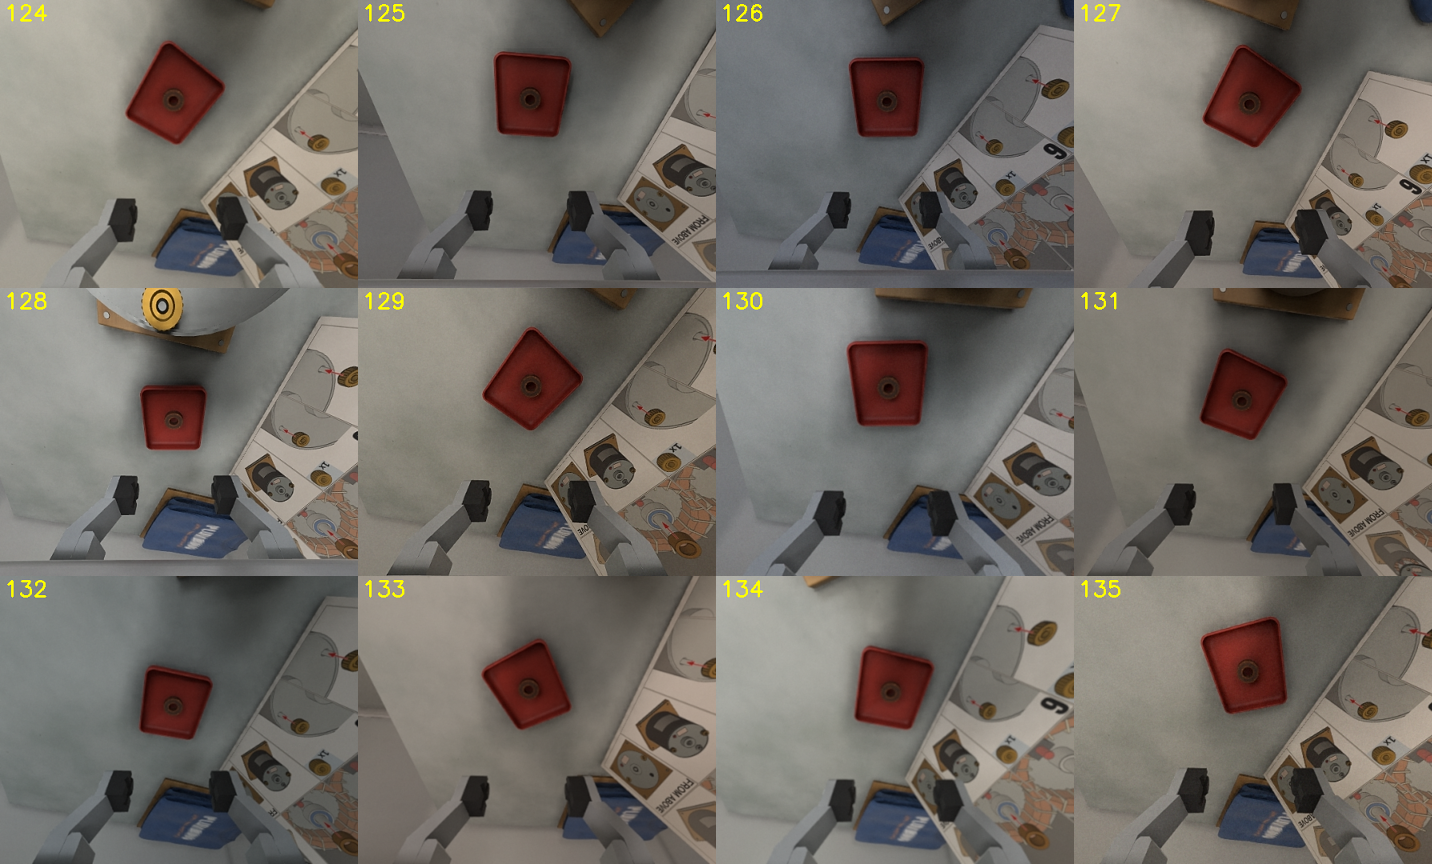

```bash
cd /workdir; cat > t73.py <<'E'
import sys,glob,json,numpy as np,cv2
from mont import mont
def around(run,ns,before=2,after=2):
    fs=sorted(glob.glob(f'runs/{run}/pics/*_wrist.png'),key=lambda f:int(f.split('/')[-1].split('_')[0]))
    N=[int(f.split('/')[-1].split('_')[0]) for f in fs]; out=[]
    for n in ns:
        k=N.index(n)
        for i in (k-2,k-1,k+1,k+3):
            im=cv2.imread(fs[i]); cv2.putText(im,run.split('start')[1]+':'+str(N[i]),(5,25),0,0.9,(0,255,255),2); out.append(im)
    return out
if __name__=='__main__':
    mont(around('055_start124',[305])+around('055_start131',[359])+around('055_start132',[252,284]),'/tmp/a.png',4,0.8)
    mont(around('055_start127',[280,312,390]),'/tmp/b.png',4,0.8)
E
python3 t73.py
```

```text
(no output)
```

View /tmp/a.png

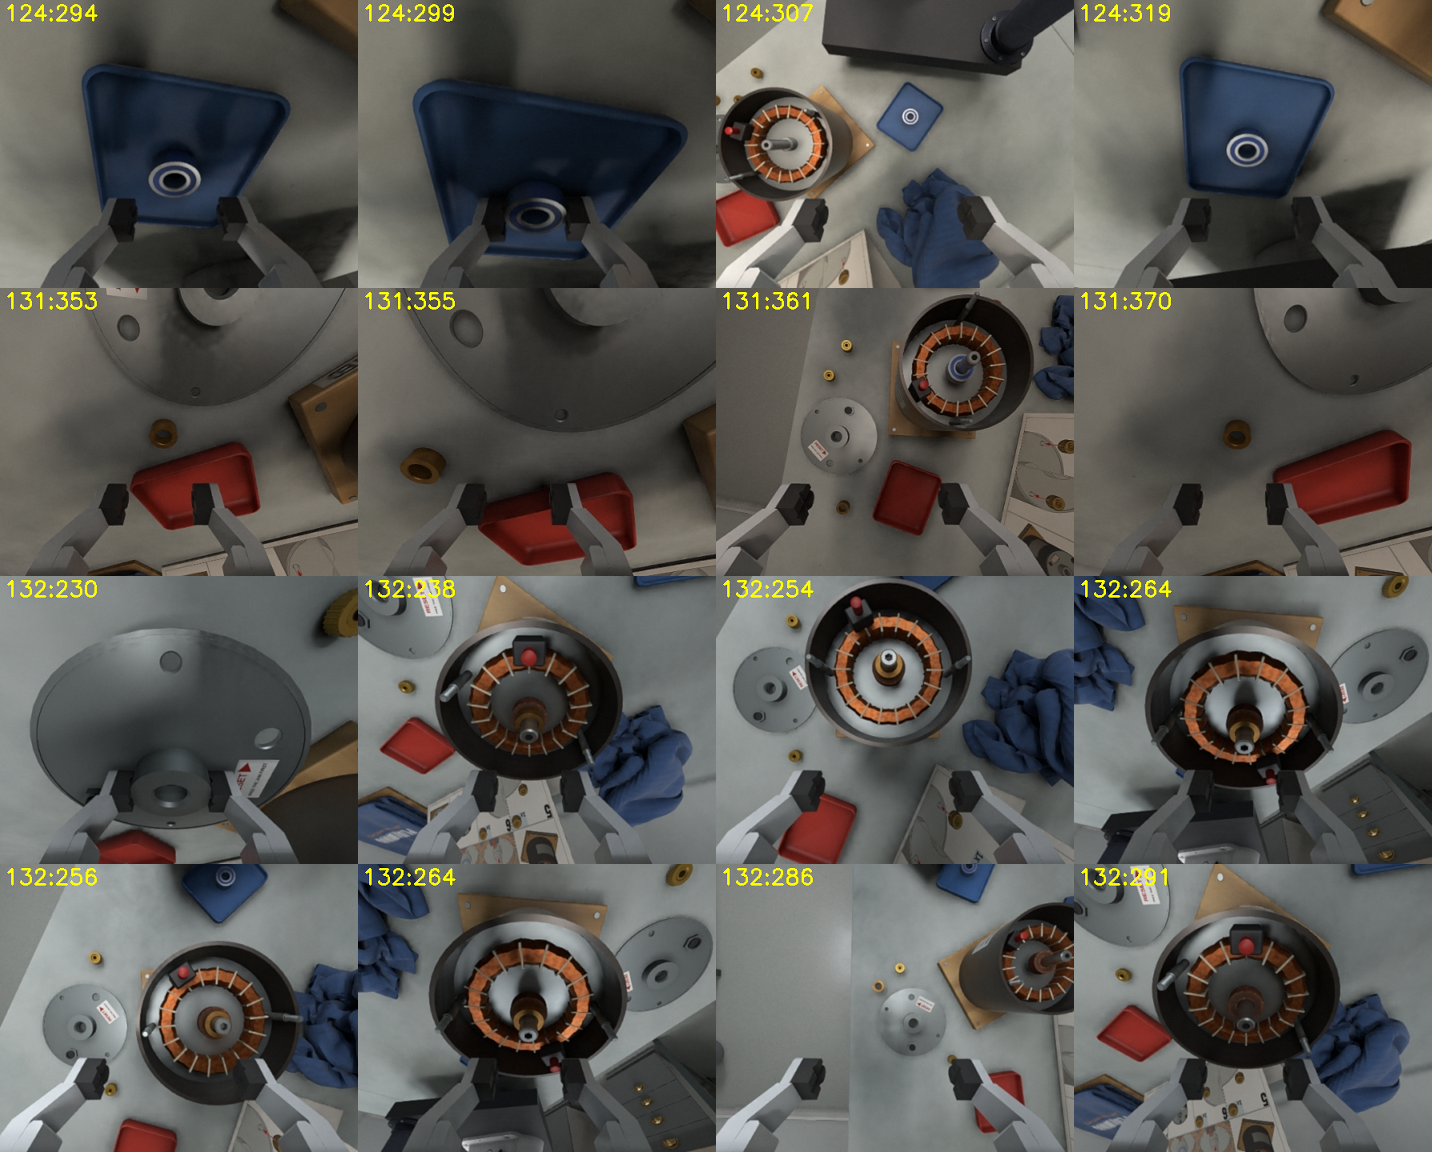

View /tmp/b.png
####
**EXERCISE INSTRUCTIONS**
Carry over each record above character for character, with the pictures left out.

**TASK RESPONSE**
```bash
cd /workdir; cat > t73.py <<'E'
import sys,glob,json,numpy as np,cv2
from mont import mont
def around(run,ns,before=2,after=2):
    fs=sorted(glob.glob(f'runs/{run}/pics/*_wrist.png'),key=lambda f:int(f.split('/')[-1].split('_')[0]))
    N=[int(f.split('/')[-1].split('_')[0]) for f in fs]; out=[]
    for n in ns:
        k=N.index(n)
        for i in (k-2,k-1,k+1,k+3):
            im=cv2.imread(fs[i]); cv2.putText(im,run.split('start')[1]+':'+str(N[i]),(5,25),0,0.9,(0,255,255),2); out.append(im)
    return out
if __name__=='__main__':
    mont(around('055_start124',[305])+around('055_start131',[359])+around('055_start132',[252,284]),'/tmp/a.png',4,0.8)
    mont(around('055_start127',[280,312,390]),'/tmp/b.png',4,0.8)
E
python3 t73.py
```

```text
(no output)
```

View /tmp/a.png


View /tmp/b.png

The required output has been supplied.